I am the type of person who needs time alone. I need the peace and quiet that being alone affords. However, after a traumatic experience such as losing your husband, the solitude that followed is now quite different. It’s loud even though it’s quiet. I am painfully aware of my alone-ness, and for a while it drove me crazy. In the first few weeks after Aaron’s funeral, I would find myself wandering the aisles of Target, Wegmans and sitting in Starbucks. A lot of money was spent in a mindless manner, but I soon realized what I was seeking, was the noise and the crowd.
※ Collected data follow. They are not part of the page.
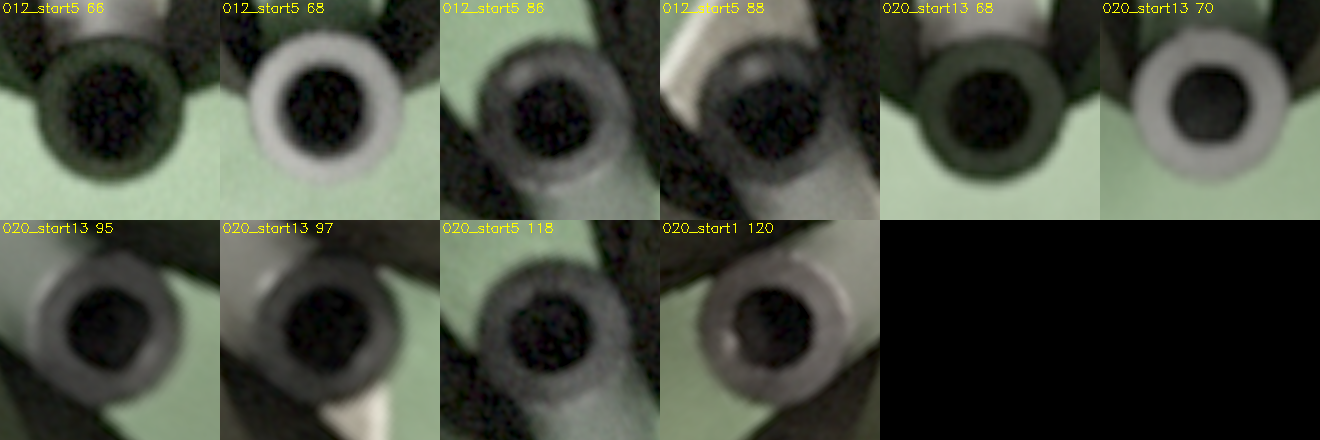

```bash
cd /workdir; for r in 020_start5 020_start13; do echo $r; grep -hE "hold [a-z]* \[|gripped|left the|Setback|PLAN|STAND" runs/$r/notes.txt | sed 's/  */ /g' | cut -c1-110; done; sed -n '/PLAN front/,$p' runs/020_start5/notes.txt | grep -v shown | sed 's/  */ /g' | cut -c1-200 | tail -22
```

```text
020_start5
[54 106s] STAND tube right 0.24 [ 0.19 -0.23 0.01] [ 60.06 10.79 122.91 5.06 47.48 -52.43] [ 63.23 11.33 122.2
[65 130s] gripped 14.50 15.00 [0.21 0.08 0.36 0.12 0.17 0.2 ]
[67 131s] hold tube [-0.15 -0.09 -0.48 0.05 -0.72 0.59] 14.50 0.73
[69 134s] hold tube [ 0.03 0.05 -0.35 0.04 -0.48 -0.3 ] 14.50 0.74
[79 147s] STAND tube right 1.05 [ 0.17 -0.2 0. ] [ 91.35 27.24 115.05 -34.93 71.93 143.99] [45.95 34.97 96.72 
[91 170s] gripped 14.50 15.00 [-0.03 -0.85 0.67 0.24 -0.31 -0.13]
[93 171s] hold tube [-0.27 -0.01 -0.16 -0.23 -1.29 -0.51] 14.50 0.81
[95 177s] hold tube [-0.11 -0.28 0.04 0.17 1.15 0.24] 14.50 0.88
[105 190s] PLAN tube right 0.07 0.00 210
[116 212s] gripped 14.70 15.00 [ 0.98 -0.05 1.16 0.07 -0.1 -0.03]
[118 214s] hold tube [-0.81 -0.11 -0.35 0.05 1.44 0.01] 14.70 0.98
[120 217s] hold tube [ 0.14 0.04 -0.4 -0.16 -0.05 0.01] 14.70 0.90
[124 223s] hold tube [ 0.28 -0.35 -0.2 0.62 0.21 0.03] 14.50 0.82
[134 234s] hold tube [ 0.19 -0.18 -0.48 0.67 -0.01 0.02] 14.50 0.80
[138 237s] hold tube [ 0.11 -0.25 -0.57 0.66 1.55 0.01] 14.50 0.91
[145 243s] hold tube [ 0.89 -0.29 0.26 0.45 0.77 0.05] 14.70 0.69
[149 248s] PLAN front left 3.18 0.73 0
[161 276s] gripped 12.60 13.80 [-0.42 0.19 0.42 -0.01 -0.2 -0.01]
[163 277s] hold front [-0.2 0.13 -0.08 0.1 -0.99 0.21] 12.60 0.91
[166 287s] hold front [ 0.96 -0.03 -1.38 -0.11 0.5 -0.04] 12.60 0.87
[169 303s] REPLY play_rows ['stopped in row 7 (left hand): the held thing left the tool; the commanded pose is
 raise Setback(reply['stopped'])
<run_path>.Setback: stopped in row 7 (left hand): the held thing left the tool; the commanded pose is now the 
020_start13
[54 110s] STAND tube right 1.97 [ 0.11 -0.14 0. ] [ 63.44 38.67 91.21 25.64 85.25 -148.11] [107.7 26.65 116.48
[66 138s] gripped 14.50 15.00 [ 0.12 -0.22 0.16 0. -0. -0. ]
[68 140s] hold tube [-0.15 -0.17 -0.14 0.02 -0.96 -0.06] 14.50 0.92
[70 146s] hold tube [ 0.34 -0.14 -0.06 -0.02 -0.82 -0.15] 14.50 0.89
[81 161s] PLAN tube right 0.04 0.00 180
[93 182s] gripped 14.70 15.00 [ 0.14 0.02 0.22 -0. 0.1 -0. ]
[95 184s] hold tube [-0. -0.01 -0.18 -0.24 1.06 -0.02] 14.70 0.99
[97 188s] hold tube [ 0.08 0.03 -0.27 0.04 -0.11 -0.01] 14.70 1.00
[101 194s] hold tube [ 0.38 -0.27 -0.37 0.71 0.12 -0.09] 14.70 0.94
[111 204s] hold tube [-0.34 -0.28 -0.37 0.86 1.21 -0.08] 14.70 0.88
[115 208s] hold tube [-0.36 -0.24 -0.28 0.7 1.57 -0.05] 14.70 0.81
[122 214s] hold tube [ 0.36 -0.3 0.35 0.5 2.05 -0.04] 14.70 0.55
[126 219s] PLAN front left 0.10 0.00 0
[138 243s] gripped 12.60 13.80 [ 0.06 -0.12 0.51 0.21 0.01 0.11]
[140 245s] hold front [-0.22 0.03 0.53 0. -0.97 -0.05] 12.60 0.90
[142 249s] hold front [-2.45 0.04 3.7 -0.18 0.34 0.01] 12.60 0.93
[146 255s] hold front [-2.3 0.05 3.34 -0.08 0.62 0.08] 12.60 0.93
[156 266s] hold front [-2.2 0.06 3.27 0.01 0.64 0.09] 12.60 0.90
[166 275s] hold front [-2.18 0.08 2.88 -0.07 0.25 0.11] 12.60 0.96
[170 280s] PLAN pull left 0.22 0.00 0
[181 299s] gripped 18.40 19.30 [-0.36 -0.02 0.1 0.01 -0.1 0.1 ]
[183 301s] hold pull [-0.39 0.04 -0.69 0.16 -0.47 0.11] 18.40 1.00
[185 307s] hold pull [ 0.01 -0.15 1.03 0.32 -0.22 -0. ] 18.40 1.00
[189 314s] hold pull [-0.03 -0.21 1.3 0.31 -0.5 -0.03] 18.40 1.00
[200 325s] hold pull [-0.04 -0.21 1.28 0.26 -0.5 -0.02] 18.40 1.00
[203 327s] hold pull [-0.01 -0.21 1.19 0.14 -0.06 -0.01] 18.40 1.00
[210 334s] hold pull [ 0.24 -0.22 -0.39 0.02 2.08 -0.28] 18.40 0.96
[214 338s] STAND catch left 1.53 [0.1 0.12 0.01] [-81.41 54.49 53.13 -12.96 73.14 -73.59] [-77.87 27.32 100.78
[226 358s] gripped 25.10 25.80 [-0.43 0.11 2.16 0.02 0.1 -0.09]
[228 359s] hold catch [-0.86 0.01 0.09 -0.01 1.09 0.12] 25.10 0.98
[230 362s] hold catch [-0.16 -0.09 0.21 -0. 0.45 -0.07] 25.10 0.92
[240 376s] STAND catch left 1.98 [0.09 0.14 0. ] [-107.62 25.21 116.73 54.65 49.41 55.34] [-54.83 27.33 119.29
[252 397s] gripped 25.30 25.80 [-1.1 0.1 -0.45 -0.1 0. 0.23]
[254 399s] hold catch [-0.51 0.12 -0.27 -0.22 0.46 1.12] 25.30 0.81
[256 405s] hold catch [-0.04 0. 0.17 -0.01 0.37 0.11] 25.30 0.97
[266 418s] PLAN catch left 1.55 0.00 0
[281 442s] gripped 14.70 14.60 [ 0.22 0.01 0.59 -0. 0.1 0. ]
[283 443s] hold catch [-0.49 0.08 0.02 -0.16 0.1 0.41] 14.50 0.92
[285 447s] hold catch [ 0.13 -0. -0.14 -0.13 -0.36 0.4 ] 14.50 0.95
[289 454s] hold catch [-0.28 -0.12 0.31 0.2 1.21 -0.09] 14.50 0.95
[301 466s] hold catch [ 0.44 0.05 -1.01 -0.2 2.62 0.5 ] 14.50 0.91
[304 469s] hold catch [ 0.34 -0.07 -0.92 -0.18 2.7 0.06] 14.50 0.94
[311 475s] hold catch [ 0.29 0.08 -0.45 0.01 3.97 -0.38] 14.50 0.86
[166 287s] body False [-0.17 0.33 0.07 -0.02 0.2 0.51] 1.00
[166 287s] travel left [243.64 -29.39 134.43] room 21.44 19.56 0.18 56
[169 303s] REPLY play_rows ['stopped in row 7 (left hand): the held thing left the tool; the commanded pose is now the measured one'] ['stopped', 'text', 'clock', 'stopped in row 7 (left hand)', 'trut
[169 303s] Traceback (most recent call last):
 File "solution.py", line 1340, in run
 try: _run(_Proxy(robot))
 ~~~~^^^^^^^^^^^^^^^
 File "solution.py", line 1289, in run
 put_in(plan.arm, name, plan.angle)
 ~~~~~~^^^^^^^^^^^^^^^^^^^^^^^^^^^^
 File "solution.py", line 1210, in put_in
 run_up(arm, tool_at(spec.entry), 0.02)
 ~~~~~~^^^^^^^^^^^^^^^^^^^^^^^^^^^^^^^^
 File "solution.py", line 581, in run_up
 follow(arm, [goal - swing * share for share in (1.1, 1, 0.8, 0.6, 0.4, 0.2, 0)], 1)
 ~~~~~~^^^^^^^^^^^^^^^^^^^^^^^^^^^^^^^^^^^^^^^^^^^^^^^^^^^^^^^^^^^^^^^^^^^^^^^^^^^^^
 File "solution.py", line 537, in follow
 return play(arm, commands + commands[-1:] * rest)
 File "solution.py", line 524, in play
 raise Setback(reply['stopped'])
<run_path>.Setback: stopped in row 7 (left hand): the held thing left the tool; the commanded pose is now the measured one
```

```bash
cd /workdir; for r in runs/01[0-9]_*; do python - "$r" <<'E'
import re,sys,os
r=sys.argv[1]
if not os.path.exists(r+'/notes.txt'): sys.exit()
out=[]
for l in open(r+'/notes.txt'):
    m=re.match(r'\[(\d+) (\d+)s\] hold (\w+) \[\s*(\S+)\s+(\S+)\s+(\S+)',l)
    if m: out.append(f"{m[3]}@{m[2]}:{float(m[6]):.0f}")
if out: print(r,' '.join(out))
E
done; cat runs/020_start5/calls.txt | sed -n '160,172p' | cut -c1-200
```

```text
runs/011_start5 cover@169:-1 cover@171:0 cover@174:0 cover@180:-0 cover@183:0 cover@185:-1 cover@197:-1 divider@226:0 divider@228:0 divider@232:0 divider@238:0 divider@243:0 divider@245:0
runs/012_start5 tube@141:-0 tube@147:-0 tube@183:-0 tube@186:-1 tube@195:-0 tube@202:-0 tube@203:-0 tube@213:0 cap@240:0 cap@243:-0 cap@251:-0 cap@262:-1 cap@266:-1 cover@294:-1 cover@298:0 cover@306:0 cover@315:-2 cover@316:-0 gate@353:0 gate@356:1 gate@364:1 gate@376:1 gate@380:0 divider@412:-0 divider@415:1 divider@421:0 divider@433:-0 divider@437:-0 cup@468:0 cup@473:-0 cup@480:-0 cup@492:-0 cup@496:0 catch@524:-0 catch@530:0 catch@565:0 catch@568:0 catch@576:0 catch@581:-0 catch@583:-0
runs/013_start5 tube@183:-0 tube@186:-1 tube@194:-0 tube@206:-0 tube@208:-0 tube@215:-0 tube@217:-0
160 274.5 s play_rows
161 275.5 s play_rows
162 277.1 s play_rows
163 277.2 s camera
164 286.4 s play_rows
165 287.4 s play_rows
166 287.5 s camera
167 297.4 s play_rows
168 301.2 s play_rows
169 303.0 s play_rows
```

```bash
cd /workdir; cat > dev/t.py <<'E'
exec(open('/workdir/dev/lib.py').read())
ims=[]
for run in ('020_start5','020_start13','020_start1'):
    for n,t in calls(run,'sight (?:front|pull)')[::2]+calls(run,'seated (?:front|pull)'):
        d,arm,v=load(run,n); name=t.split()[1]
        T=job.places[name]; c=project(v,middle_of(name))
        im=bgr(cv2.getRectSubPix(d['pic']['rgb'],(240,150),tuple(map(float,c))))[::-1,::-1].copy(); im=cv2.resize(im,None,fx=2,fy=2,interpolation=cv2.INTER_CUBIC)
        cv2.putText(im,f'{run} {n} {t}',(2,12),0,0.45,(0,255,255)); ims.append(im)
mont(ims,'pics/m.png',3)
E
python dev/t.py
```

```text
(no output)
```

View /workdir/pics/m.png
During that time when things were quiet, all I had time to do was think, to grieve, and to think some more. Thinking brought on feelings of guilt, and the guilt weighed heavily on my shoulders. All I kept thinking was, WHAT else could I have done to save his life? Or, was all of what we went through just a waste, because he ended up in that raggedy hell hole unable to be transferred? There was so much guilt.s I kept going through the motions learning how to navigate my new reality, I was beginning to embrace the quiet moments instead of running from them. I discovered, in the moments of solitude, I really began to look at myself, my life, and all the choices (both mine and others) which had led me to this very point in time. In this solitude, I would find my healing. I can only speak on my experiences, and I can tell you that I was forced to look at all of what made me who I was, up until now. I realized that there was pain from my childhood that I needed to acknowledge, to address and to let go. There was anger that needed to be released. So many memories came back to me in my solitude. Things I’d long buried in those corners of my mind. They needed to be properly addressed so that I could finally put them away. There was so much guilt, anger and blame. And rage. There was also rage.

I was so angry at Aaron for never listening to me. You see, I wasn’t the one with the influence over him. He listened to me last. I’d researched his disease for countless hours. I sent so many emails and made so many phone calls, (even to other countries) seeking treatment, that I am now an unofficial expert on Synovial Sarcoma. I wanted him to have treatment in another facility but he opted to go with the family doctor referral and I honestly believe that if he’d listened to me, things would have turned out dramatically different. For that, I was angry. He left me widowed with three kids. Three kids…. It was in this forced alone time that I realized that no matter who he listened to, he was no longer here and I HAD to let go of the negative feelings, the blame and the anger -- it all had to go. I had to forgive him as well as myself. Anger sickens you. Anger makes you bitter and bitterness blocks your blessings. I had to let it go so the healing within me could begin. All those feelings were taking up too much space and there absolutely wasn’t any room for peace to enter.

Healing is hard work. It’s ugly. It’s lonely. It’s raw. It is painful. It is in this solitude that you are made to look at all of your shit. ALL of it and it’s not pretty. You not only see past pain, but you are faced with bad choices, and all of the what ifs and every other hurt you’ve experienced. Trauma seems to bring memories of past traumas. It all comes rushing back at once and there isn’t anything you can do but deal with it. This is where the really hard work begins. For me, I had to finally let go of things I’d been carrying around for more years than I can remember. I had to let things go. I know I could not have saved his life. I also know beyond a shadow of a doubt that I did everything in my power to save his life.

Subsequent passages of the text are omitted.